Tribulations of the Believer
Ephesians 3:13
Why I desire that you faint not at my tribulations for you, which is your glory.


The very word "tribulation" is full of significance in regard to the Christian's trials. Tribulatio is the Latin for the winnowing or thrashing out of the corn from the husk. The early Christians, seeing that God intended sorrow as a holy discipline, gave to the word a high and spiritual import, which was, to its original meaning, as the soul of man is to his body. When sorrow came to them they called it tribulatio, the separation of the chaff that was in them from the wheat. And the Christian will so look at afflictions. They come to him as they did before he was brought to Christ. Now, however, he has a strength to bear them which he had not before. They sometimes come like a flood; sometimes in the small worries of his daily life.

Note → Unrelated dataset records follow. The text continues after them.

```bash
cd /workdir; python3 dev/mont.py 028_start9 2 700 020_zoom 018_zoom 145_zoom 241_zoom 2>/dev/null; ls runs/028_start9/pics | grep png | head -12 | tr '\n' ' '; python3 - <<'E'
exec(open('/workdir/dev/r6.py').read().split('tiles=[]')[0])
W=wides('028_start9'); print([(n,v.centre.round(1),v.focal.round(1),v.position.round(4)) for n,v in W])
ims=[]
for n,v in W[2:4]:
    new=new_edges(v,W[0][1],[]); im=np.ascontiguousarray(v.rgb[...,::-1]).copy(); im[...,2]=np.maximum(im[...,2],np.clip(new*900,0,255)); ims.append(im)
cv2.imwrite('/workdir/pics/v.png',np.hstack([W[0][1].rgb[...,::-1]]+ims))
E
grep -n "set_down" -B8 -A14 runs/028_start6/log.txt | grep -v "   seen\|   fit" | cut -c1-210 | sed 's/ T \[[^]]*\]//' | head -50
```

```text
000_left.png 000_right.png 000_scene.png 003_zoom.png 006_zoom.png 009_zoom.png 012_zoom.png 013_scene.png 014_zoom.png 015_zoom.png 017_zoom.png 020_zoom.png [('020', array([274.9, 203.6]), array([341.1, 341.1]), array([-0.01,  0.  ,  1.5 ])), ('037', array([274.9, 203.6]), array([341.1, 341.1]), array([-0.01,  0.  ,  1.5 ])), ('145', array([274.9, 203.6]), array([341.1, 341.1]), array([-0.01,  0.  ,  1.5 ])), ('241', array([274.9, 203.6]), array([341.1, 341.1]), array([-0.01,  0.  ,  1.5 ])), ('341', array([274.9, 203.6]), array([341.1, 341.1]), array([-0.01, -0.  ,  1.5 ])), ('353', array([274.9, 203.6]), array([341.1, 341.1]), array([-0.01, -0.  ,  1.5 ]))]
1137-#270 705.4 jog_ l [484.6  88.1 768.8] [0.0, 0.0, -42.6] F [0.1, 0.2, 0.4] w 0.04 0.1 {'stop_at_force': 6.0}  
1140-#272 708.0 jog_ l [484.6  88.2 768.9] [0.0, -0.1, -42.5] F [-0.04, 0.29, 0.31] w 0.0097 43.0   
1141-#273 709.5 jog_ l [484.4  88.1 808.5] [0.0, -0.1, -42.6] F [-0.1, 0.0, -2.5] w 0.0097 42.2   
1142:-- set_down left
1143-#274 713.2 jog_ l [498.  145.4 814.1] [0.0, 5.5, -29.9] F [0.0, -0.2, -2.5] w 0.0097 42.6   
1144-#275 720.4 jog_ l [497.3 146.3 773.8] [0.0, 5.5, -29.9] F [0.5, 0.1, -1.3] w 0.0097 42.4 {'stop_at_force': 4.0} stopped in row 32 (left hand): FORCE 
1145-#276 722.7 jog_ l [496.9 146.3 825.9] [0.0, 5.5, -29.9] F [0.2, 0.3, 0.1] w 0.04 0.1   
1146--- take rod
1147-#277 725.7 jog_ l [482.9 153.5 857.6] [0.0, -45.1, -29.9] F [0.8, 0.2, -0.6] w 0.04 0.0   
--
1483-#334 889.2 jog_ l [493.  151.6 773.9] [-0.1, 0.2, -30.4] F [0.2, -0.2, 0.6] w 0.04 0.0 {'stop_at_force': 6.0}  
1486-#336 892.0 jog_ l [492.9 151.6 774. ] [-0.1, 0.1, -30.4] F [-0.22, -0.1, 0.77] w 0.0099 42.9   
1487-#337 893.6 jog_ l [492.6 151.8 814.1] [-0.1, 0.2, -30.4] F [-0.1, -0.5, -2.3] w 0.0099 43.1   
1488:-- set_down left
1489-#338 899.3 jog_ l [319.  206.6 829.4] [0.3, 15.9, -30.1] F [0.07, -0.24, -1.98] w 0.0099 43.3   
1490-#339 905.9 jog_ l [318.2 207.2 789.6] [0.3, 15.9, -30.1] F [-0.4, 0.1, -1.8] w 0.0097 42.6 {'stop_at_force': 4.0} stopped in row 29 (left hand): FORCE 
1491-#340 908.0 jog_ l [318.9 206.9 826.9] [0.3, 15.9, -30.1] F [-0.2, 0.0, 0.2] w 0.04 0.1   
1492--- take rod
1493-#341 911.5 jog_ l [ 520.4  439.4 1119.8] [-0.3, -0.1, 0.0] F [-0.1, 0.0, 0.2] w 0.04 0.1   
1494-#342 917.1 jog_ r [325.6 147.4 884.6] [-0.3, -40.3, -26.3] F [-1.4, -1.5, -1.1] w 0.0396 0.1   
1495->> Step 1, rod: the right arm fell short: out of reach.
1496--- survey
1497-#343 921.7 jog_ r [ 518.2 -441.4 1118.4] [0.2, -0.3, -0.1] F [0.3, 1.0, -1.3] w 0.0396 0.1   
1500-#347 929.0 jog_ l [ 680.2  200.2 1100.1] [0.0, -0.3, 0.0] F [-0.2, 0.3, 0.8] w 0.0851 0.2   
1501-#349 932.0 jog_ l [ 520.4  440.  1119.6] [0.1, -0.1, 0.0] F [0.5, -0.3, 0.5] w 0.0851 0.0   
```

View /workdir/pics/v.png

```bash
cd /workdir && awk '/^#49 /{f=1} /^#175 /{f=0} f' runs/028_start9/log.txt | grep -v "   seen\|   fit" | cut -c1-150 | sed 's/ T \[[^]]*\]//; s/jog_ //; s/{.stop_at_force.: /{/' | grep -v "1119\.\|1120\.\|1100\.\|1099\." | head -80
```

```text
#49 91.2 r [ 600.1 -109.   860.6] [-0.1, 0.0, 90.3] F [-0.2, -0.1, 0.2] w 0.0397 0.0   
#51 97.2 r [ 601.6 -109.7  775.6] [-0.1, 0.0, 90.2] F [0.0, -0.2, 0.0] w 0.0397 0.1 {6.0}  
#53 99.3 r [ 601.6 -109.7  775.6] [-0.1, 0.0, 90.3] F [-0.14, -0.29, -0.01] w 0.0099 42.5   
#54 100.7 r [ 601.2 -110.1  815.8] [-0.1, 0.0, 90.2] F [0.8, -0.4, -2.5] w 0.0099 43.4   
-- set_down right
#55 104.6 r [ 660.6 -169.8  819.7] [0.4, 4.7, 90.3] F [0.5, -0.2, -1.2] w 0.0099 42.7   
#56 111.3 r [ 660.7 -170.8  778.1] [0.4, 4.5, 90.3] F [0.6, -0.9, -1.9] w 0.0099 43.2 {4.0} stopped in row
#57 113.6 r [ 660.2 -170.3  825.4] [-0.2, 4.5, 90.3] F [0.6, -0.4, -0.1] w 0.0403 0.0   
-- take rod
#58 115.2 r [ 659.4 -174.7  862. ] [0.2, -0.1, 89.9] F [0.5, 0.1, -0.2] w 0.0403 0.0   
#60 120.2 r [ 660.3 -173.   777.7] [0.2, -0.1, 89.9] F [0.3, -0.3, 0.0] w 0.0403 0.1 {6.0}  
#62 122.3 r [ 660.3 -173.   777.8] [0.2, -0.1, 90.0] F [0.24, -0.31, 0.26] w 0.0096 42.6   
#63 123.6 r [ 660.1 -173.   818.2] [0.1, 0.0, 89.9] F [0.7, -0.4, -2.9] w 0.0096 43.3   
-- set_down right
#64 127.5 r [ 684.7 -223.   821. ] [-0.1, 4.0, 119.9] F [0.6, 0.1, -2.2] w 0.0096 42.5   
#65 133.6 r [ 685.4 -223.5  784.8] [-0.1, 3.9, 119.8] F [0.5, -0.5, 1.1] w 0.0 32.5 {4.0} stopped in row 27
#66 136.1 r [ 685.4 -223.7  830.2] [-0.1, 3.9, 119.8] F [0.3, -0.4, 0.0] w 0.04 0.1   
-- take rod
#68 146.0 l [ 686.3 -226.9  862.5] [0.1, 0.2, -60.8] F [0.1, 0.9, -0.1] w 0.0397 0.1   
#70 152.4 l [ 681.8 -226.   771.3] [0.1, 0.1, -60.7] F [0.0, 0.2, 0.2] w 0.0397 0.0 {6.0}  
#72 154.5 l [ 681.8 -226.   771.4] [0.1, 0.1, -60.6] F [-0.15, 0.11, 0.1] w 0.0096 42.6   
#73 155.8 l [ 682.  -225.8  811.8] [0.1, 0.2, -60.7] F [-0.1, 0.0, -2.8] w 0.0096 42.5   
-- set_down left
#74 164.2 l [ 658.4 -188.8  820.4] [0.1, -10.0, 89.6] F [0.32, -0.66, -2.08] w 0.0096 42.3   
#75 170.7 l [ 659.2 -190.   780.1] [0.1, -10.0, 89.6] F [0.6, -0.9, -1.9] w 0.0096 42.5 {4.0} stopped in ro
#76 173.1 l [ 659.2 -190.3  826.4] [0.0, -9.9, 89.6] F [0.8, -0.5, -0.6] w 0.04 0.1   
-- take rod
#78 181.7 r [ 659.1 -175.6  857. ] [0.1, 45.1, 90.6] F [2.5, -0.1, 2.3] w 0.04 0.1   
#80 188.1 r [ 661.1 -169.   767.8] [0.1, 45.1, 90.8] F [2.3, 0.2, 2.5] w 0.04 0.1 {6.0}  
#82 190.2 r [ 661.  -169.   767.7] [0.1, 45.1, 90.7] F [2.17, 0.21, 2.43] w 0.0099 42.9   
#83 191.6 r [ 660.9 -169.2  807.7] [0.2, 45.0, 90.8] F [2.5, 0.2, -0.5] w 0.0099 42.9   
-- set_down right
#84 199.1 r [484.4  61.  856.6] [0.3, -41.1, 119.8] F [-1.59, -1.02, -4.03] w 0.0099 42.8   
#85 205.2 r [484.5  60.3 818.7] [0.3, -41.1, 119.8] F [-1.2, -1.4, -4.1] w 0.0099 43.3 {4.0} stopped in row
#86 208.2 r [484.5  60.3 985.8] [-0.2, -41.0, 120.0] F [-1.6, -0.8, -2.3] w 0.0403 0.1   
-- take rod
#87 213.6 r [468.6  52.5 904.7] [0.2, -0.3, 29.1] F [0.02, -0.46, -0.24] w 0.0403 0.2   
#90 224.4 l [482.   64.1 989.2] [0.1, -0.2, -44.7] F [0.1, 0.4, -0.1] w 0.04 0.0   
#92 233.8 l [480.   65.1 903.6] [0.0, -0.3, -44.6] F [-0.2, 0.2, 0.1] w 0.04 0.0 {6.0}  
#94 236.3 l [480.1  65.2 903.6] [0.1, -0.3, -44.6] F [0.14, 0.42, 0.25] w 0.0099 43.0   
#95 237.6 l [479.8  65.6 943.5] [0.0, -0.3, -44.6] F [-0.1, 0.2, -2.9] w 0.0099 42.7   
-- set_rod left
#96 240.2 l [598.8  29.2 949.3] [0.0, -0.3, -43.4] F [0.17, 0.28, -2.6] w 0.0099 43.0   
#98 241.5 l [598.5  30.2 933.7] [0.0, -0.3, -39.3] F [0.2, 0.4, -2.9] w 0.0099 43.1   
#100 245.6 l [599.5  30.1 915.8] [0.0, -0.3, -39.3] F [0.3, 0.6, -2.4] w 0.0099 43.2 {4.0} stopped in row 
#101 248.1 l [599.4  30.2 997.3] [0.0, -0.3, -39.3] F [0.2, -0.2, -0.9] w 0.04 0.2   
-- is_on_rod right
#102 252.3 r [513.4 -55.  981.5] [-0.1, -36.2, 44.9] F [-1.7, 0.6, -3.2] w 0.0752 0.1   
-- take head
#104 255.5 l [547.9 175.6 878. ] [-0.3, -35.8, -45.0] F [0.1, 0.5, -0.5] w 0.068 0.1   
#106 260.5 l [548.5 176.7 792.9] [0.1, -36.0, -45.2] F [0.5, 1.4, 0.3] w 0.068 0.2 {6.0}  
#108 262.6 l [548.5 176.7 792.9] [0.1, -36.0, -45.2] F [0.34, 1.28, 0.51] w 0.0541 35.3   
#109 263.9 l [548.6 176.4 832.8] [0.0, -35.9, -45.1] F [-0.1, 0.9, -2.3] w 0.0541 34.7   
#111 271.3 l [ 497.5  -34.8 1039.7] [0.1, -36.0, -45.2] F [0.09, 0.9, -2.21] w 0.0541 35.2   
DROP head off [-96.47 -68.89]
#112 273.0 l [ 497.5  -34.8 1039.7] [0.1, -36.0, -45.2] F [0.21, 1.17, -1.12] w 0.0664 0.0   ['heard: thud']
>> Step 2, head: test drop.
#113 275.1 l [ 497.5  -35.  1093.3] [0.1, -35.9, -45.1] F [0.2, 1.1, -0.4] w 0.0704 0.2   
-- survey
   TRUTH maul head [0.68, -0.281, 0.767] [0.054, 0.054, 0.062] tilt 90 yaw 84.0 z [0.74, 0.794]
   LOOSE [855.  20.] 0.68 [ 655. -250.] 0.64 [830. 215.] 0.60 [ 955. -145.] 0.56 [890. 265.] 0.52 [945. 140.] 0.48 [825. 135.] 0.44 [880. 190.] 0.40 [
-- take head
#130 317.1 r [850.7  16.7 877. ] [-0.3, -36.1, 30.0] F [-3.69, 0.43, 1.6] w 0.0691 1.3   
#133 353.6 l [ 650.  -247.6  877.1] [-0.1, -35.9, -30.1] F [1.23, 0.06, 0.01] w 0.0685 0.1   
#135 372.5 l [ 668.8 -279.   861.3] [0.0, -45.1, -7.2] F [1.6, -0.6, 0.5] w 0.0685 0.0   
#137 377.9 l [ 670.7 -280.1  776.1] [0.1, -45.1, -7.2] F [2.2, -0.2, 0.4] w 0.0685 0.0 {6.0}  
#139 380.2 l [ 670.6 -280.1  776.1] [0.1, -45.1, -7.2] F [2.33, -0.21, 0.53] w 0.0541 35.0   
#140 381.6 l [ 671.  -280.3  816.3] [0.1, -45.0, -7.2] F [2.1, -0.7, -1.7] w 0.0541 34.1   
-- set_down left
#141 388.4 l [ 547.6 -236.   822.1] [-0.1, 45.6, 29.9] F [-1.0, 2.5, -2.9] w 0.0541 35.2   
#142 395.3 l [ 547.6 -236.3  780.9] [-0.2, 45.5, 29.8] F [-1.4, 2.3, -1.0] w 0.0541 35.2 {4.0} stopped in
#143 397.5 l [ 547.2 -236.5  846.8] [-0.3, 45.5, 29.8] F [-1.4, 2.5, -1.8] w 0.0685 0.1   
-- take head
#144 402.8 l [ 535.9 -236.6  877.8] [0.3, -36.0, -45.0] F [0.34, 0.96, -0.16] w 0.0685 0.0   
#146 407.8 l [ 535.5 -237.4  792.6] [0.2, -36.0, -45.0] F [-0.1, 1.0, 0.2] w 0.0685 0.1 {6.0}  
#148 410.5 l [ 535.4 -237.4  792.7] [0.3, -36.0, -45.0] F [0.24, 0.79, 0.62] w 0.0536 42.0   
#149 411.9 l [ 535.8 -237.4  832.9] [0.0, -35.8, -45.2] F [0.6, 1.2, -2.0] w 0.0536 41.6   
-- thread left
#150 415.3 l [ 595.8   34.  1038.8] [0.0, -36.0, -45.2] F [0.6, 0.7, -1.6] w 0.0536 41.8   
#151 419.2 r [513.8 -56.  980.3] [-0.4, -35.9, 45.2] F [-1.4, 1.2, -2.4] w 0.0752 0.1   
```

As when the sculptor, working on the marble block, with heavy strokes brings off large pieces of the stone, and again with nice and delicate touches develops the folds of the robe and the beauty of the form, so does God at one time bring upon us great afflictions, at another smaller griefs, but always in him who receives them rightly is He bringing out the character of Christ. He first makes the heart plastic in the fires of tribulation, and then, as with a royal signet, imprints upon it the image of His Son.

(J. G. Pilkington.)



Parallel Verses
KJV: Wherefore I desire that ye faint not at my tribulations for you, which is your glory.

WEB: Therefore I ask that you may not lose heart at my troubles for you, which are your glory.